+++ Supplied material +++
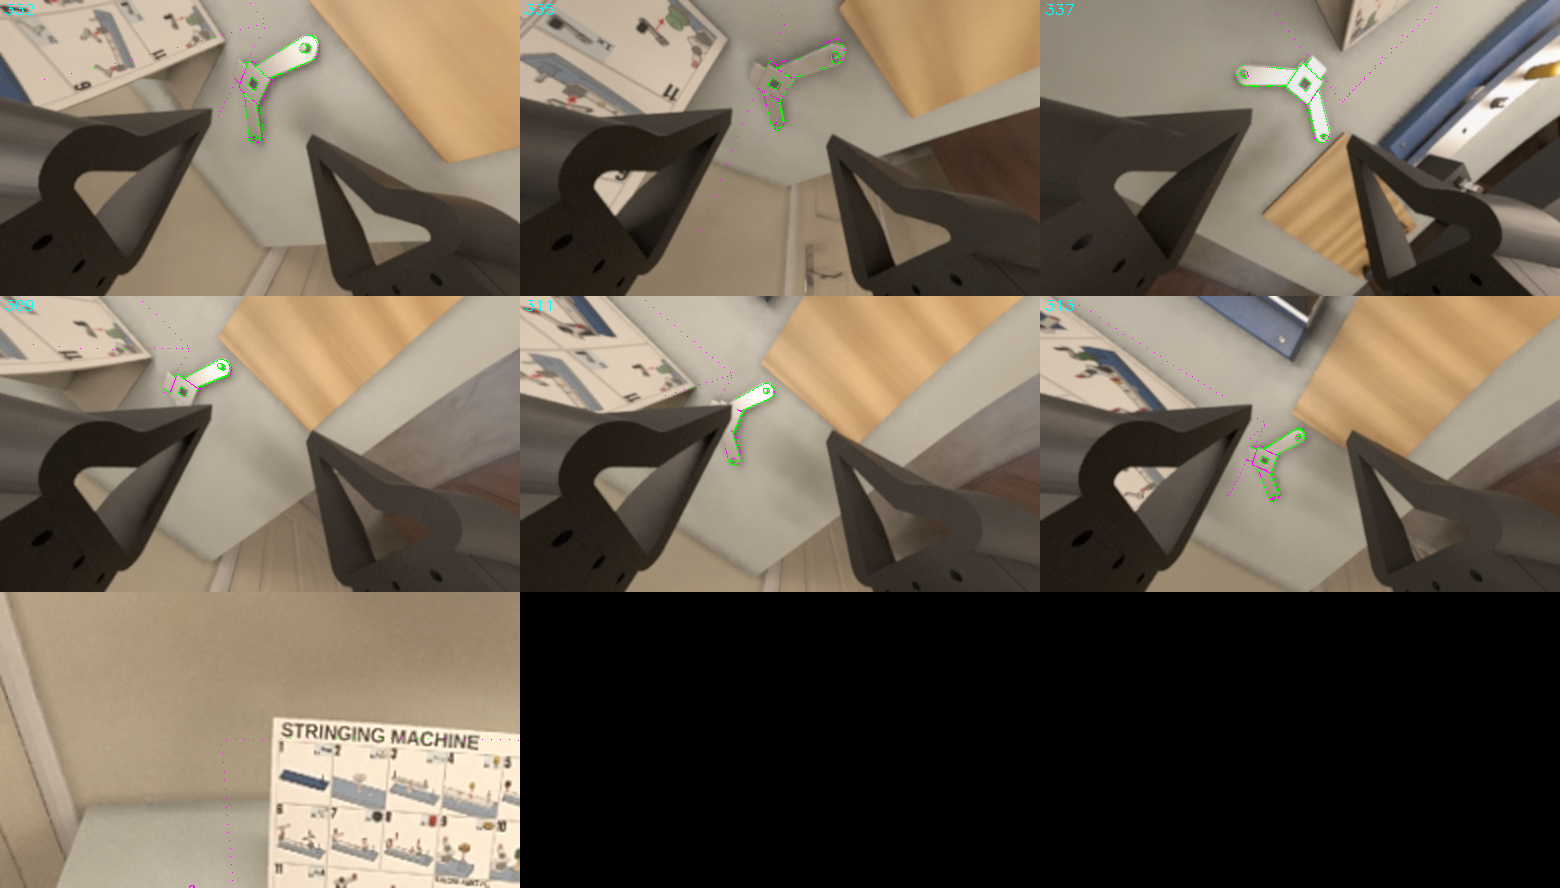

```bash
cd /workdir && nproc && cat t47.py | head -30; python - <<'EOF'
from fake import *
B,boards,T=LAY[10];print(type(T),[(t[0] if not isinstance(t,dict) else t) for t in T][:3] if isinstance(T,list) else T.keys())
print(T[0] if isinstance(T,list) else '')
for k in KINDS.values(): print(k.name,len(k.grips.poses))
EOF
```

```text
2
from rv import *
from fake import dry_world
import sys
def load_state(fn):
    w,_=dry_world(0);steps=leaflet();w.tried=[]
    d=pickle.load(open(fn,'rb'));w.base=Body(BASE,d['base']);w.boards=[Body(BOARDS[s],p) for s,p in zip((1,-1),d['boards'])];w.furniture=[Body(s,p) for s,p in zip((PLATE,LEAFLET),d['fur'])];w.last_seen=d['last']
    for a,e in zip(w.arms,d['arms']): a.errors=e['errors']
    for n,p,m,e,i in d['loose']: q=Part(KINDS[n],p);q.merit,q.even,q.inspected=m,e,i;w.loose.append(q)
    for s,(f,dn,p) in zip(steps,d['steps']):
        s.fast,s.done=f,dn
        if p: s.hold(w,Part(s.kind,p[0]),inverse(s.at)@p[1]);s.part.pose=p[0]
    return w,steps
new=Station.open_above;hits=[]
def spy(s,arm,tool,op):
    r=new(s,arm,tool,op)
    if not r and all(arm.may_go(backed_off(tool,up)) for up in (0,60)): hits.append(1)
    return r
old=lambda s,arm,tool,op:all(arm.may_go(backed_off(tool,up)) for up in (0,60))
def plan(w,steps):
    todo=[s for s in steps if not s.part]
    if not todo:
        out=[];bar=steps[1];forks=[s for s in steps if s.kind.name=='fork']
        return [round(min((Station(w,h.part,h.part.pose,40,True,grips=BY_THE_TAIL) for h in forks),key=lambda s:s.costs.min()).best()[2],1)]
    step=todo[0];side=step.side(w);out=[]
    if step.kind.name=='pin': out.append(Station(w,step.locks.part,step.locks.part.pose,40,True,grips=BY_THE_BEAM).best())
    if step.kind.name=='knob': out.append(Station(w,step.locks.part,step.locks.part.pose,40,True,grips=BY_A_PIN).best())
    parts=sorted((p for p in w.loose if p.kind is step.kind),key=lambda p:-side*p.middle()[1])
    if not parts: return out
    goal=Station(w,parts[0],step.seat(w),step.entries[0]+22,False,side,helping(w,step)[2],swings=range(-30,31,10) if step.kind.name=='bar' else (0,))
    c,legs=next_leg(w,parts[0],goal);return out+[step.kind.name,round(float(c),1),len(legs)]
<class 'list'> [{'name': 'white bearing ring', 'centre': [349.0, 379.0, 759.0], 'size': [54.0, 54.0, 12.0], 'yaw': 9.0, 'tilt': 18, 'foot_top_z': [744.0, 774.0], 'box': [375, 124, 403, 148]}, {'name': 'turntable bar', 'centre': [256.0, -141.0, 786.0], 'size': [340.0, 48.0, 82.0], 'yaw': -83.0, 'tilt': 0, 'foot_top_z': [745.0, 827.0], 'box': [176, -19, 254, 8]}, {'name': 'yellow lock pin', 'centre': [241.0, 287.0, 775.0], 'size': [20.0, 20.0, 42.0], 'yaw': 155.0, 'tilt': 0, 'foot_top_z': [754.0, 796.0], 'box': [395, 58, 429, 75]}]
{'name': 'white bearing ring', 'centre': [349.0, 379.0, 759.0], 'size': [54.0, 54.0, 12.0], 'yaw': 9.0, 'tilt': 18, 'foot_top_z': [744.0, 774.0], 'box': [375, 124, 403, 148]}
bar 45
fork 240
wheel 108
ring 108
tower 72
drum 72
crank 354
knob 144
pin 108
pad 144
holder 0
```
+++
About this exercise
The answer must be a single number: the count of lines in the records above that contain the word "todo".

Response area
3